Maar bij het naderen van Heerjansdam en net als we bij 'Heer Jans', de tennisvereniging zijn, begint het te spatten. Ik stel voor om even naar binnen te gaan en daar de verdere bui af te wachten. We treffen het dat de kantinebeheerder aanwezig is en ons van een drankje wil voorzien. Intussen valt de regen recht naar beneden en lachen we om het geluk dat ons ten deel is gevallen. Als de bui is opgehouden en Bert zijn meegebrachte boterhammen heeft verwerkt, staan we op en vervolgen we onze route. We verlaten Heerjansdam en betreden het Ridderkerks territorium.
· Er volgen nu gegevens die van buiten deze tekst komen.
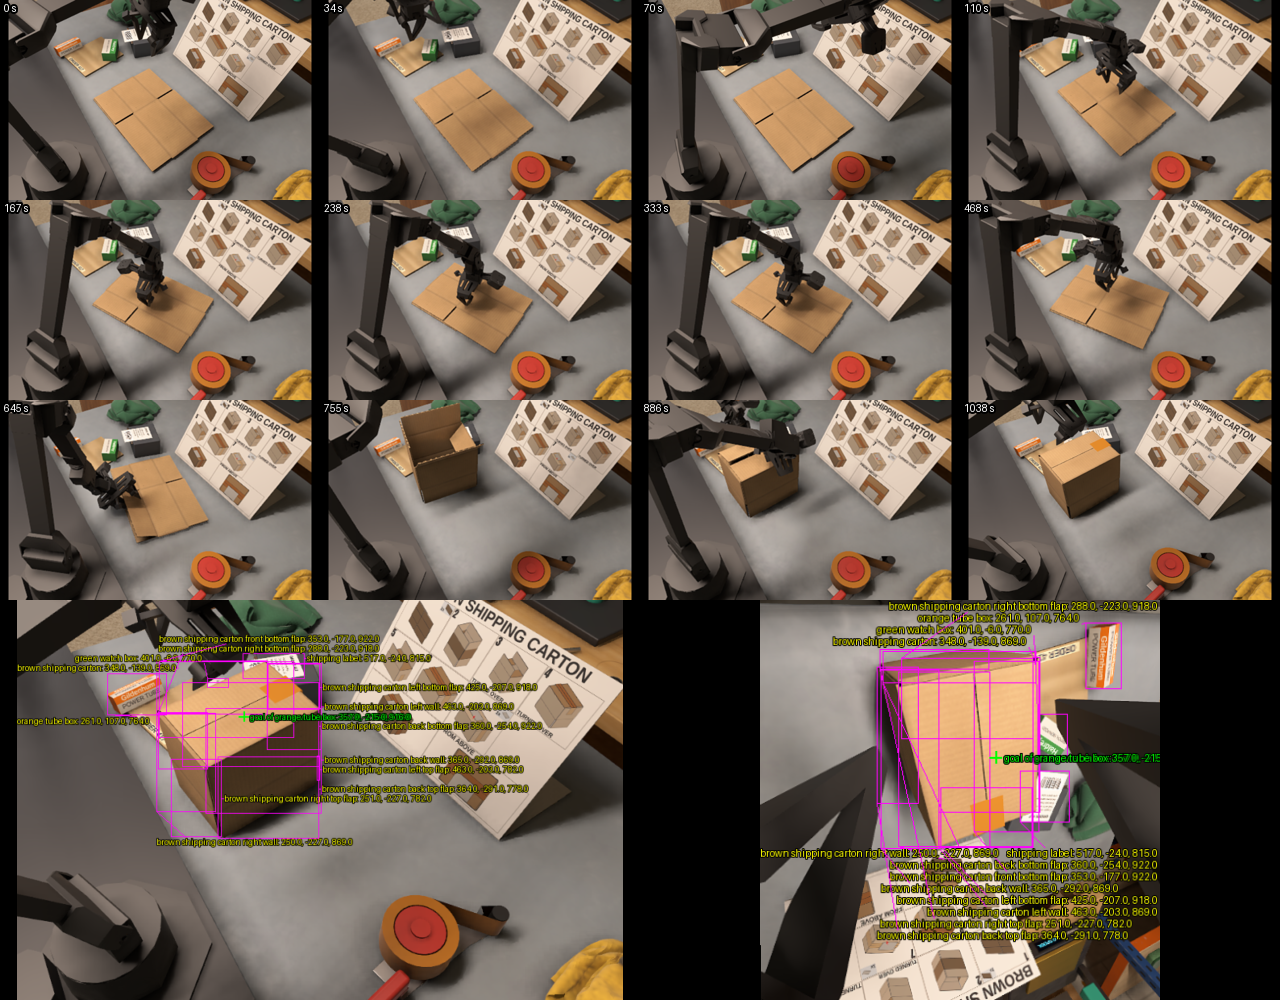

De regen van afgelopen nacht en de bui van daarnet zijn niet te merken in het Waalbos en de weg naar Rijsoord. Af en toe prikt de zon door de grijze brij en het wordt voelbaar warmer.
Als we het 'Wapen van Rijsoord' voorbij zijn, zie ik dat 'mijn bus' over twee minuten gaat vertrekken. Met een vlugge groet neem ik afscheid en gaan zij verder op de tocht. Ik neem de bus naar huis, waar ik een half uur later ben. Na de lunch even douchen en dan de koffer in. Volgens mijn berekening zijn mijn makkers rond drie uur terug op honk.
Precies drie uur zien we Heine als eerste de straat inlopen en de anderen volgen er kort achteraan. Benieuwd naar hun oordeel kijk ik hen vragend aan. Als uit één mond klinkt het 'verrassend mooi', waarna het benodigde drinken op tafel komt, want in de loop van de middag is het steeds warmer geworden en zijn er zweetdruppels los gekomen. Van regen is geen sprake meer geweest. Voldaan keren mijn gasten huiswaarts en ik zak voldaan in mijn stoel.
Quirinus.
Doordat Bert zich verslapen heeft, wordt het aanvangstijdstip iets uitgesteld. Hij is zonder ontbijt van huis vertrokken, dus een punt appeltaart wil erbij hem wel in. De anderen hebben zich al eerder tegoed gedaan aan deze specialiteit van mijn hand. Maar omstreeks half tien is het toch zo ver dat we de deur uit kunnen. Voor het gemak lopen we naar het dichtstbijzijnde punt van de route, het wandelpad nabij de Pietermankerk, om daar te beginnen. Ikzelf ben van plan om in ieder geval tot Rijsoord met de voorlopers mee te lopen.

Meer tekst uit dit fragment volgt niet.